Beautifully Broken

Beautifully Broken

5 Years of fighting a chronic illness & adapting my ever-changing health to allow me to continue training.

I’ve been a gym fanatic for almost my whole adult life. I love nothing more than the rush of endorphins after a good training session.

Life changed for me in October 2014, after years of suffering toilet and tummy issues, which were being monitored without a diagnosis by my consultant since 2006. On the 10th of October, 2014, things became much more serious. I was rushed into the Glasgow Royal Infirmary in excruciating pain. To look at me, you would have thought I was 9 months pregnant, while in actual fact, I was full of poo.

After years of numerous acute hospital admissions, I was finally diagnosed with Pelvic Floor dysfunction along with complete paralysis of my rectum, anus, and urethra muscles. Basically, I could no longer pee or poo naturally like a “normal” person. I relied on machines and catheters for 2 years to empty my system of waste. As a young woman in her 30’s, I became withdrawn, ashamed, and embarrassed. I pulled out of social events would cancel last minute on friends and sunk into a depression.

I still, however, loved going to the gym; this became my saving grace. I adapted my sessions and continued my training with the support of friends and fitness professionals. The gym became my safe haven, a place where I could forget my worries and just be me, nobody judged me for wearing a foley catheter on my leg (bag to collect urine) they just helped me to adapt my training plans around it.

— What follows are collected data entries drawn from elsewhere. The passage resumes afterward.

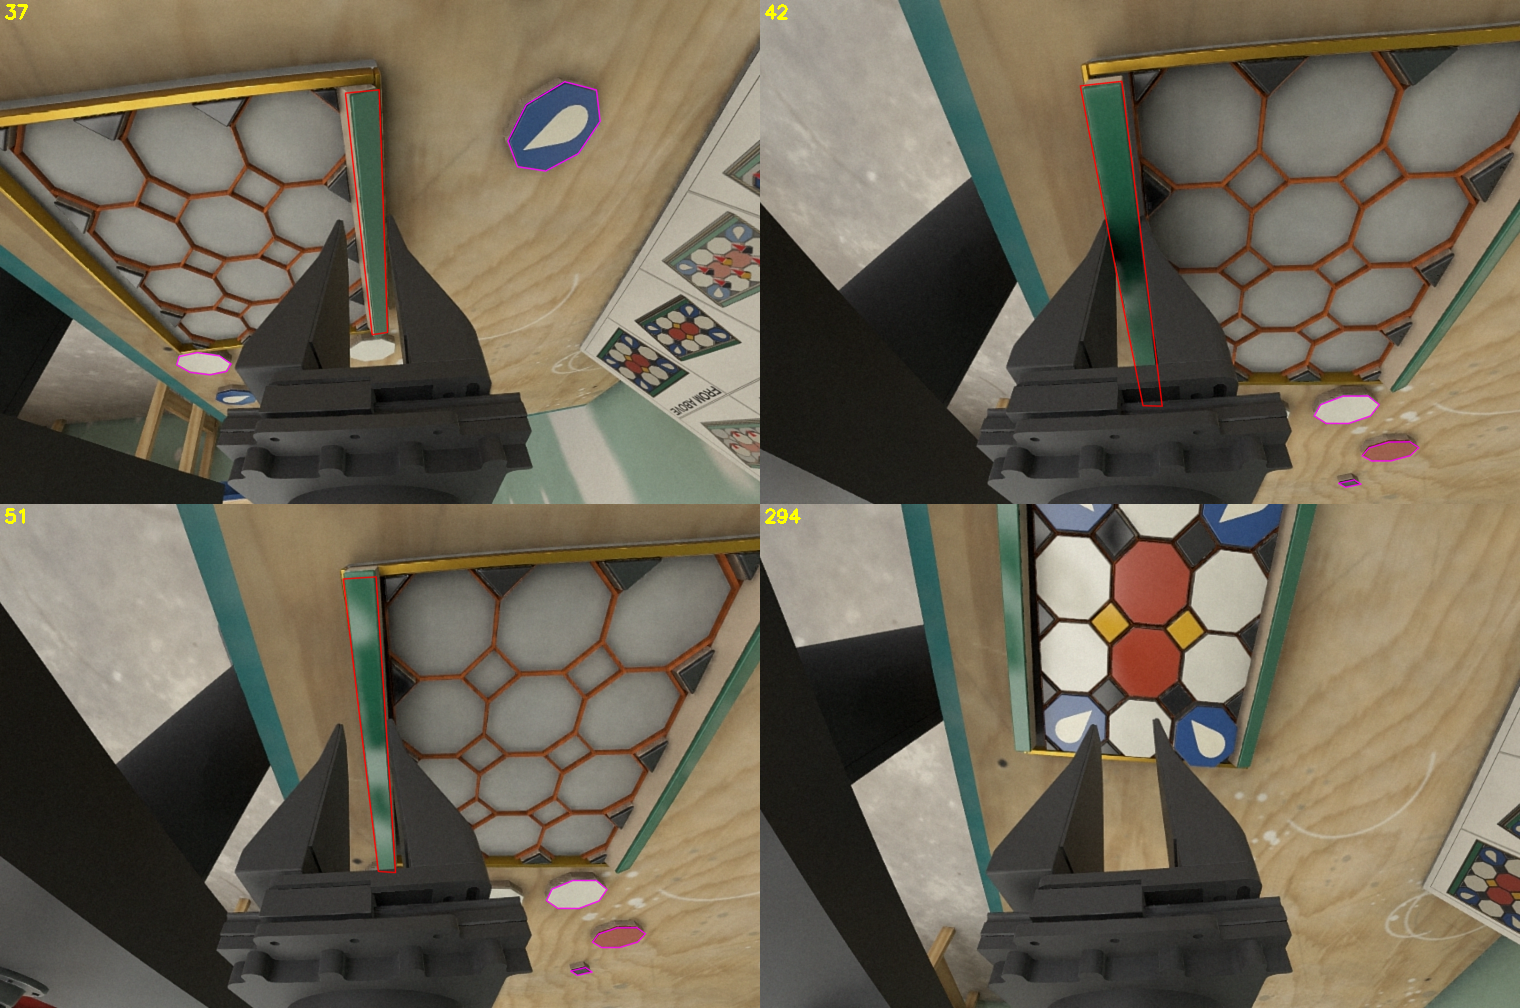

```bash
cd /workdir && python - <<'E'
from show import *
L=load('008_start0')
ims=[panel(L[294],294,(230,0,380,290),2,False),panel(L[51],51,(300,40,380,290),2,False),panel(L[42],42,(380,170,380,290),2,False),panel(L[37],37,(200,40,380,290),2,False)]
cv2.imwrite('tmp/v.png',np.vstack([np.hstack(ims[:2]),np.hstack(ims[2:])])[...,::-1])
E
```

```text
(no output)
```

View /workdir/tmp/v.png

After each hospital admission, I would return to the gym as soon as I possibly could. Exercise was great for my gut health but also my mental health. However, my condition continued to deteriorate, and the decision was made to perform a procedure to allow me to have what is commonly known as a stoma created. This would allow me to poop out of my stomach by pulling my small intestine outwith my body, preventing my waste, aka poop to pass through my non-working colon, rectum, and anus. I became what we are refer to as an Ostomate. My ileostomy surgery was successful and allowed me to live without the pain id lived with for all those years. However, having an ileostomy (form of stoma procedure), I found I then had new challenges ahead, especially in regards to my training.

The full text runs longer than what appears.